Sample space is $\Omega = \{1,2,3,4,5,6\}^4$

$F = \{A \subset X | |A| = 4\}$ is the favourable event. Here,

1) Drawing $l$ with numbers represents the smallest number came twice. For example: drawing $\{1,2,3,l\}$ represents throwing $1,1,2,3$.

2) Drawing $m$ with numbers represents the middle number came twice. For example: drawing $\{1,2,3,m\}$ represents throwing $1,2,2,3$.

3) Drawing $b$ with numbers represents the biggest number came twice. For example: drawing $\{1,2,3,b\}$ represents throwing $1,2,3,3$.

4) Drawing $l,m$ with numbers represents the event that the smaller number repeats thrice. For example: drawing $\{1,2,l,m\}$ represents throwing $1,1,1,2$.

5) Drawing $b,m$ with numbers represents the event that the bigger number repeats thrice. For example: drawing $\{1,2,b,m\}$ represents throwing $1,2,2,2$.

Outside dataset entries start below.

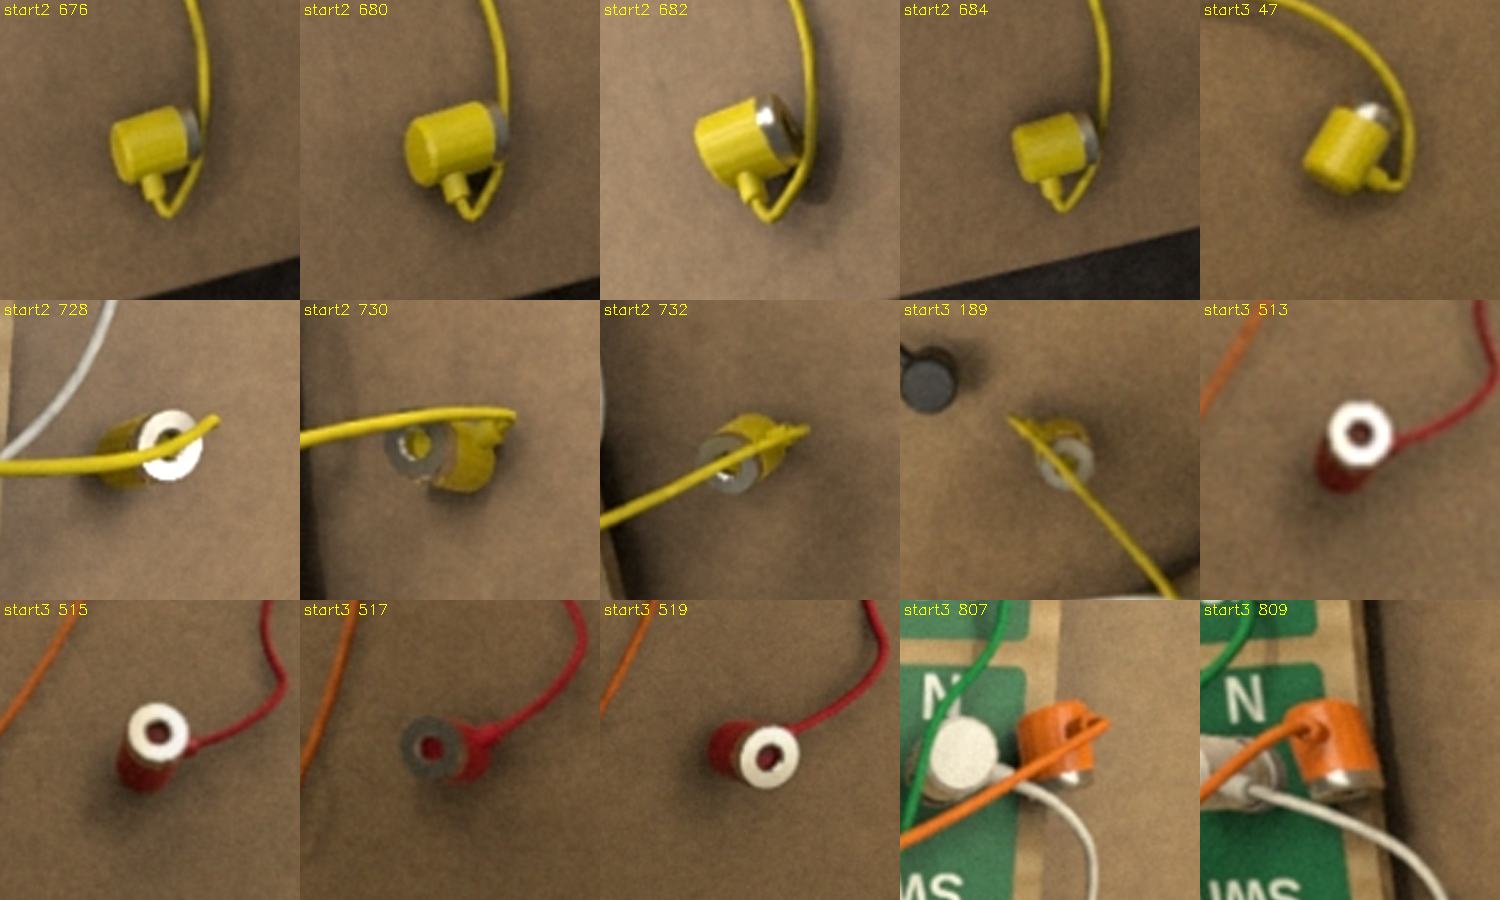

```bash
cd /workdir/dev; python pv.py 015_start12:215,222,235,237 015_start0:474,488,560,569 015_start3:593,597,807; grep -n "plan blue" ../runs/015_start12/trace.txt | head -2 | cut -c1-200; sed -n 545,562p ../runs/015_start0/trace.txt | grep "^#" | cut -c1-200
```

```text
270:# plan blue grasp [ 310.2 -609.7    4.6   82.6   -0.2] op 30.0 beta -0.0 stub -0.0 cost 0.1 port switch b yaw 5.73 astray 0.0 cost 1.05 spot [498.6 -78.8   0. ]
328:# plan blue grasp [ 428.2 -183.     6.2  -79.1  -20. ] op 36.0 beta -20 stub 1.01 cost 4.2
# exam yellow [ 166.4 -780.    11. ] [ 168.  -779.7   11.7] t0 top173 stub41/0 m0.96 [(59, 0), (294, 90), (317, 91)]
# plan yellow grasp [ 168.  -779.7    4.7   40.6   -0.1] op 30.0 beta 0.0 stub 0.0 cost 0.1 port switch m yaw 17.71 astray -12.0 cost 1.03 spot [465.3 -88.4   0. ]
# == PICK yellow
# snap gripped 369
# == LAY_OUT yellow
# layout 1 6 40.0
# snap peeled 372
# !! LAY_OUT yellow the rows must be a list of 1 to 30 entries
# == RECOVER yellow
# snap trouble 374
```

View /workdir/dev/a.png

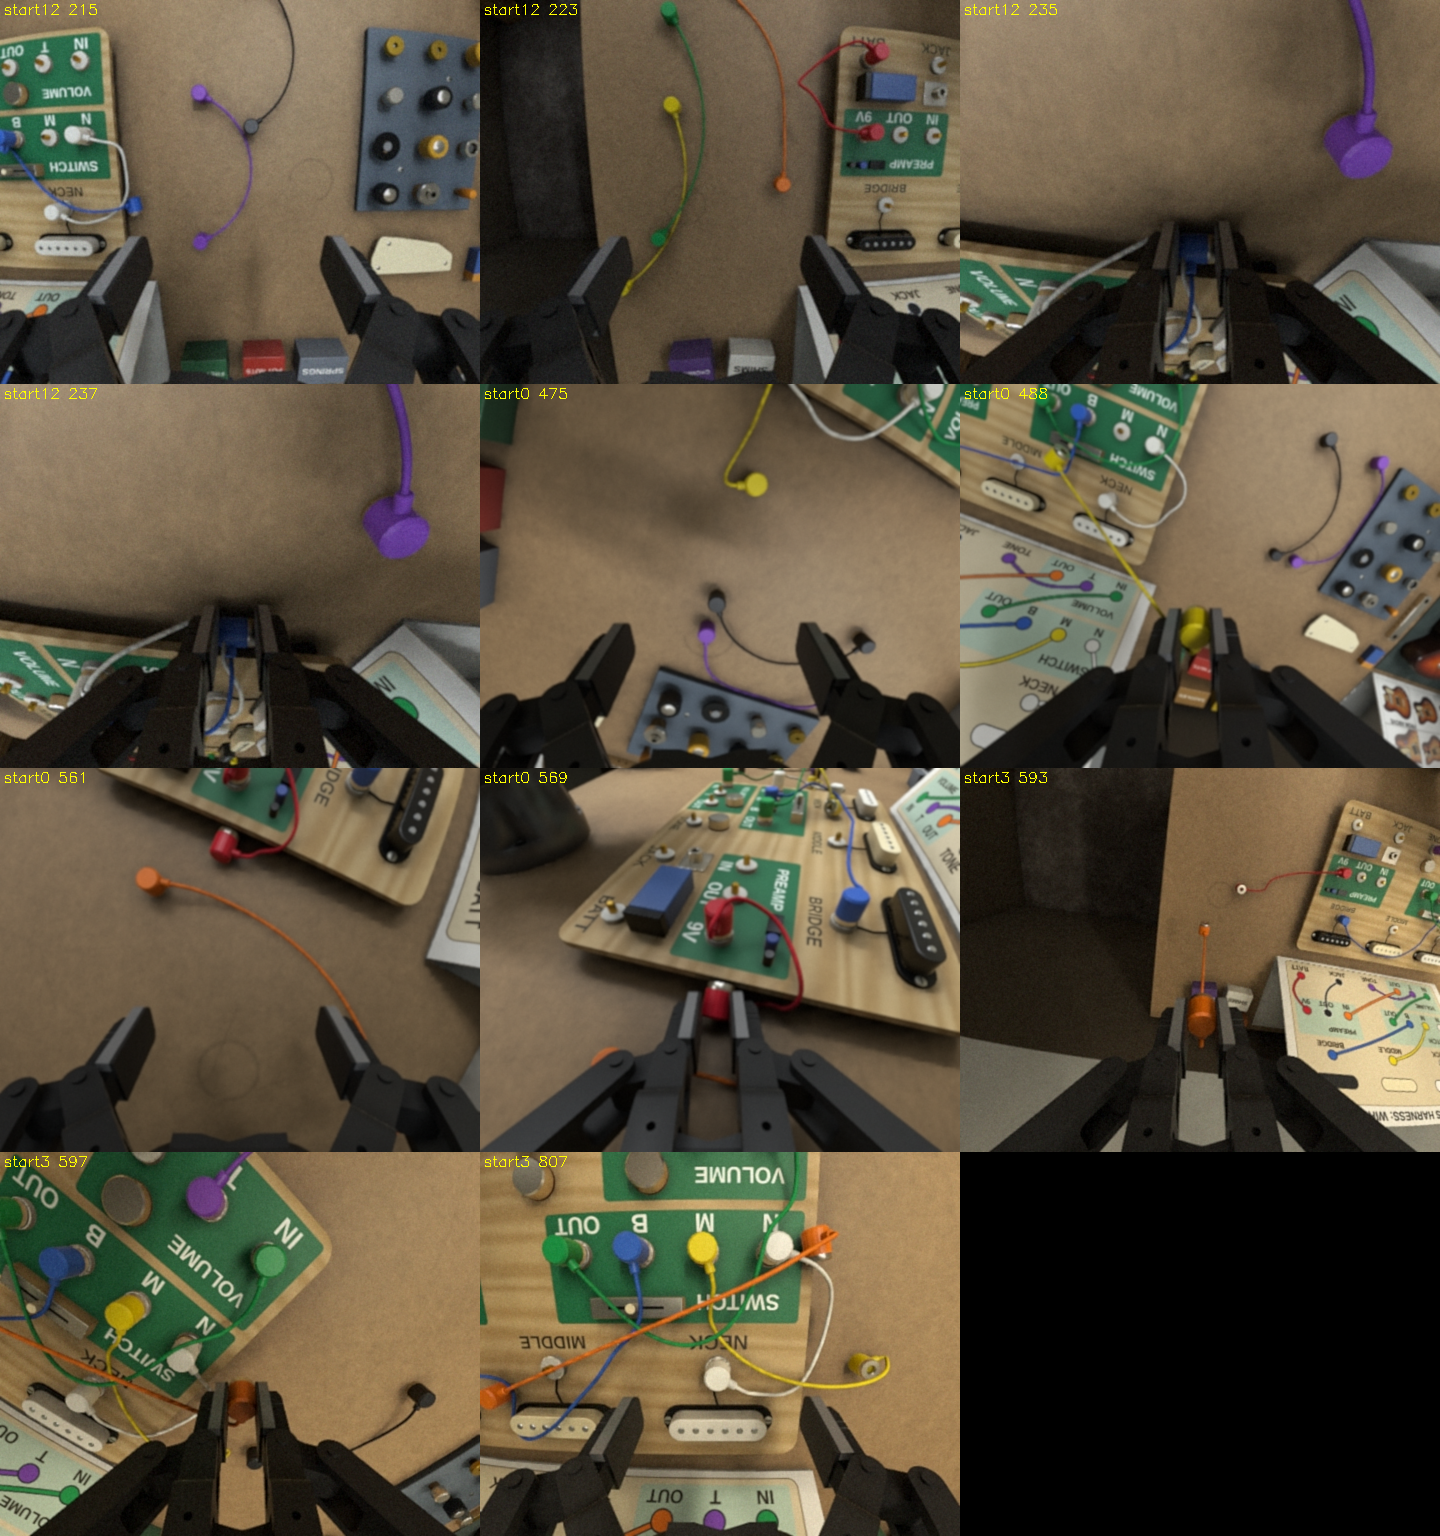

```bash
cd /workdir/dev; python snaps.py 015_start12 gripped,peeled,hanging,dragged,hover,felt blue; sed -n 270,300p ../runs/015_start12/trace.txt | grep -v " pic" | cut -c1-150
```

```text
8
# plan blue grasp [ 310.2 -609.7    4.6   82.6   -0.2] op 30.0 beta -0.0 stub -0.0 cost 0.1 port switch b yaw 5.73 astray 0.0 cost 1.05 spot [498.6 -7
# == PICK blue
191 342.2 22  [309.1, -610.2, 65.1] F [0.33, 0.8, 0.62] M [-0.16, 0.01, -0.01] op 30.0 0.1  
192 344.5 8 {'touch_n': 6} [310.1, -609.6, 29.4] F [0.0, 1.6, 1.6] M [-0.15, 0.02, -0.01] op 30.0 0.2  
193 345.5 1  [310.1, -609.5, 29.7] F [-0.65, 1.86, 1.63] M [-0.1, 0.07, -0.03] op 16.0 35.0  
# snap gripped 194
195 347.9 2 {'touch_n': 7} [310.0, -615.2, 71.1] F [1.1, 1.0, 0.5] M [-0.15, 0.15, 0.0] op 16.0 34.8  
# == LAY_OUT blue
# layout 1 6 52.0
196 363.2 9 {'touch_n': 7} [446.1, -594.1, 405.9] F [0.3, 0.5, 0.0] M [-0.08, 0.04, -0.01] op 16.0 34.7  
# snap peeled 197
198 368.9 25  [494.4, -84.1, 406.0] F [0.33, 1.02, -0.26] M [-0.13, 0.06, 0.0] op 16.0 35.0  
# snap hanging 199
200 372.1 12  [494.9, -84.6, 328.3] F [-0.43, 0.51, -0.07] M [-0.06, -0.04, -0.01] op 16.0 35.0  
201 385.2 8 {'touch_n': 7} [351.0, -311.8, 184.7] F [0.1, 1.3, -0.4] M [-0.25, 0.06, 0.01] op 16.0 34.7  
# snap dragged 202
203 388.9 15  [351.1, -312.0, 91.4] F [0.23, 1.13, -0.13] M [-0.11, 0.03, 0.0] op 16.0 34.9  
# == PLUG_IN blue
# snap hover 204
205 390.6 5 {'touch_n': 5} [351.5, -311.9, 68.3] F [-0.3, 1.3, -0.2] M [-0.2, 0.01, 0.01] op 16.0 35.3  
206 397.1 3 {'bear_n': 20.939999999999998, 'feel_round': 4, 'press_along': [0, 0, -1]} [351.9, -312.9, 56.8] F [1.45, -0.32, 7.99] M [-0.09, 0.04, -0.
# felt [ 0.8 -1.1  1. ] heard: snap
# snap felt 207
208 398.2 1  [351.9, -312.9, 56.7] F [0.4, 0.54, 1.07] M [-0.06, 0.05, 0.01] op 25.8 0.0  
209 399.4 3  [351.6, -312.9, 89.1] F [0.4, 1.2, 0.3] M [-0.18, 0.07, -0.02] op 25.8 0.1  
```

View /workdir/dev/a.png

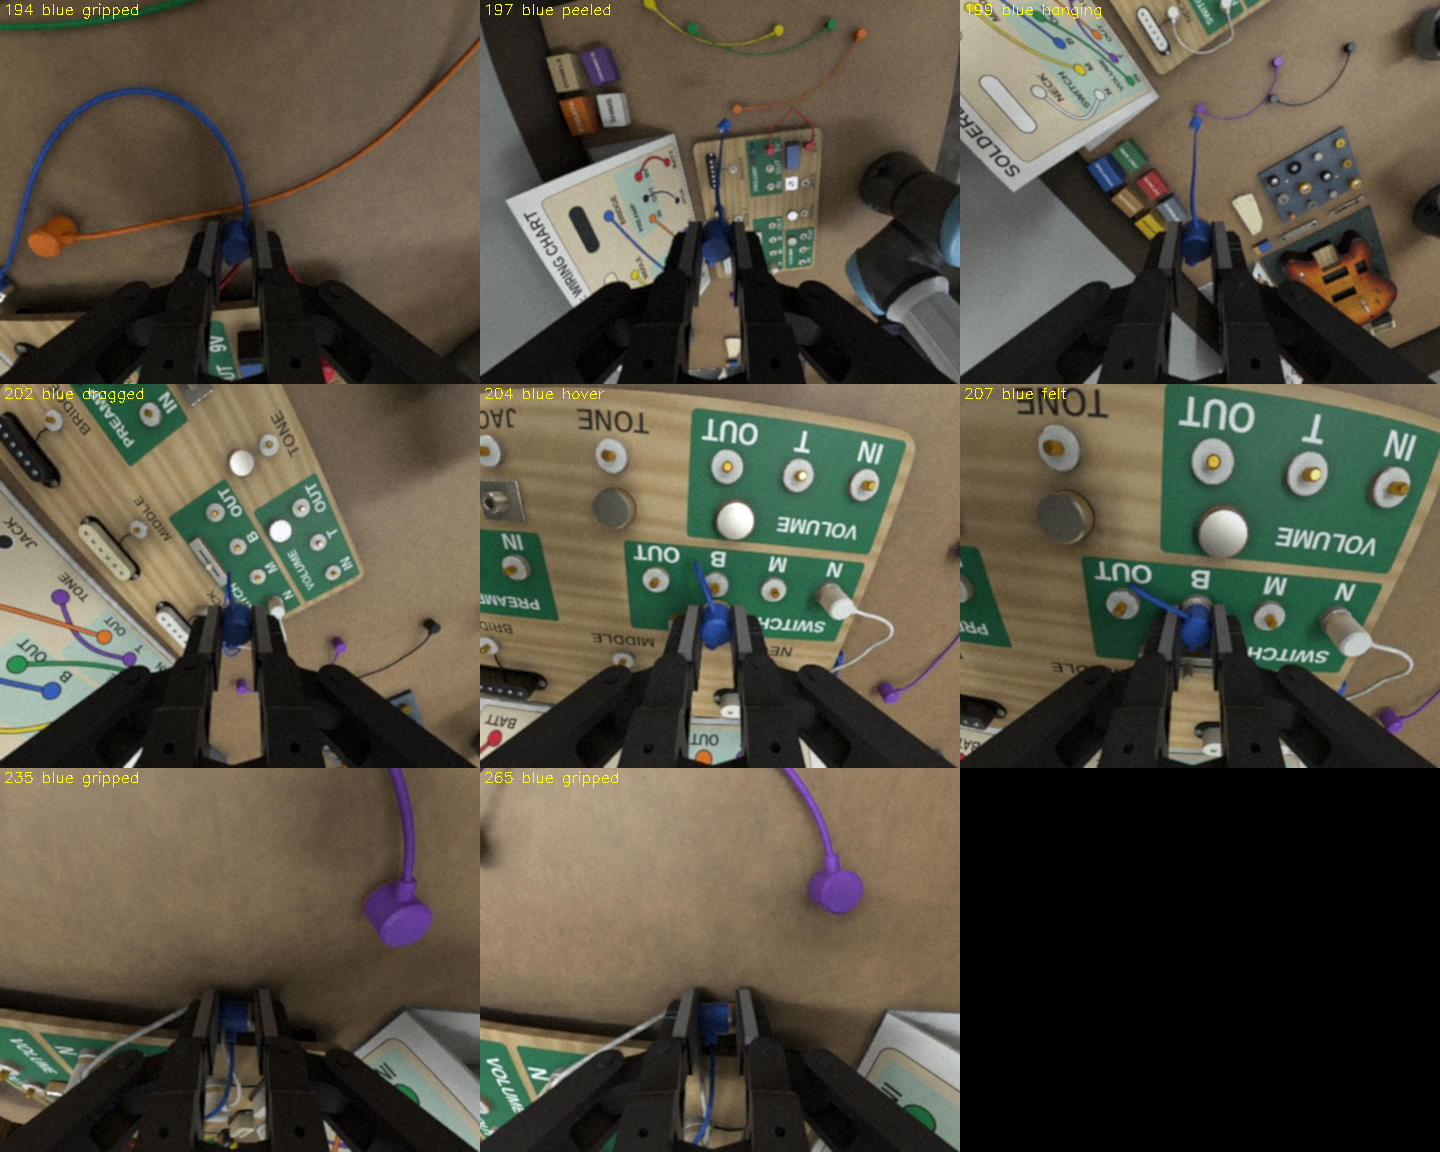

6) Drawing $l,b$ with numbers represents the event that both numbers repeats twice. For example: drawing $\{1,2,l,b\}$ represents throwing $1,1,2,2$.

7) Drawing $l,b,m$ with a number represents the event where the number appears all the time. For example: drawing $\{1,m,l,b\}$ represents throwing $1,1,1,1$.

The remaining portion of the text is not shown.